No entanto, antes do célebre pensador francês, John Locke já avançara no esboçar a separação de poderes:

“Locke, menos afamado que Montesquieu, é quase tão moderno quanto este, no tocante à separação de poderes. Assinala o pensador inglês a distinção entre os três poderes – executivo, legislativo e judiciário – e reporta-se também a um quarto poder: a prerrogativa. Ao fazê-lo, seu pensamento é mais autenticamente vinculado à Constituição inglesa do que o do autor de Do Espírito das Leis(BONAVIDES, 1983:148).

Perseguido em sua pátria, o filósofo francês Voltaire exilou-se na Inglaterra e expressou grande admiração pelo país vizinho:

“Os pensadores ingleses posteriores à Revolução Gloriosa criam as condições para o iluminismo francês. Ninguém o disse com mais clareza do que Voltaire nas suas Cartas sobre os Ingleses (em Lettres Philosophiques, de 1734).

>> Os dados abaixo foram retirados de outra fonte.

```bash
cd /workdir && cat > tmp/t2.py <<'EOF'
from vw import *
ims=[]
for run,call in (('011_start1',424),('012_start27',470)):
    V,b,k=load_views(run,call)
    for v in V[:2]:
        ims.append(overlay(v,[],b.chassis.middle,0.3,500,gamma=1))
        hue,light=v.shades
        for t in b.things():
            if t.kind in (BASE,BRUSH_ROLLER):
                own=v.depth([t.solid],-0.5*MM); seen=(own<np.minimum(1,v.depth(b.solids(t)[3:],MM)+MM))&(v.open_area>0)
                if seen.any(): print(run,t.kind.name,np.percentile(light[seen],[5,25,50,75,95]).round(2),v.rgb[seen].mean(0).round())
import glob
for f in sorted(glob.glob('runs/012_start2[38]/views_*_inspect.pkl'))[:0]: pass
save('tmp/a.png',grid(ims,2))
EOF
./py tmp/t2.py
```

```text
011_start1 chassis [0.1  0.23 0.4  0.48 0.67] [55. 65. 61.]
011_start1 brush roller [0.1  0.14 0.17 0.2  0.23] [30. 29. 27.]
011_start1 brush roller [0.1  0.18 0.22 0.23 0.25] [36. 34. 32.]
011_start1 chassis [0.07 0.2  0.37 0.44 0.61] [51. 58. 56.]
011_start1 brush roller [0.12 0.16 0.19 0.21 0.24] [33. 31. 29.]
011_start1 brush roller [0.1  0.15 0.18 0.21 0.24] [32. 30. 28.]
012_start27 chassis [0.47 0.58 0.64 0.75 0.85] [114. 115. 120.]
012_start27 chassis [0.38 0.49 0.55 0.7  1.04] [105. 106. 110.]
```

“Como acontecera em Atenas, o florescimento da ciência e da filosofia em Inglaterra é uma consequência direta da introdução da democracia. ‘A Constituição inglesa’, diz Voltaire, ‘atingiu um grau de perfeição tal que, em consequência dela, os seres humanos gozam do todos os direitos naturais de que se encontram espoliados em quase todas as monarquias’” (SCHWANITZ, 2013:152-153).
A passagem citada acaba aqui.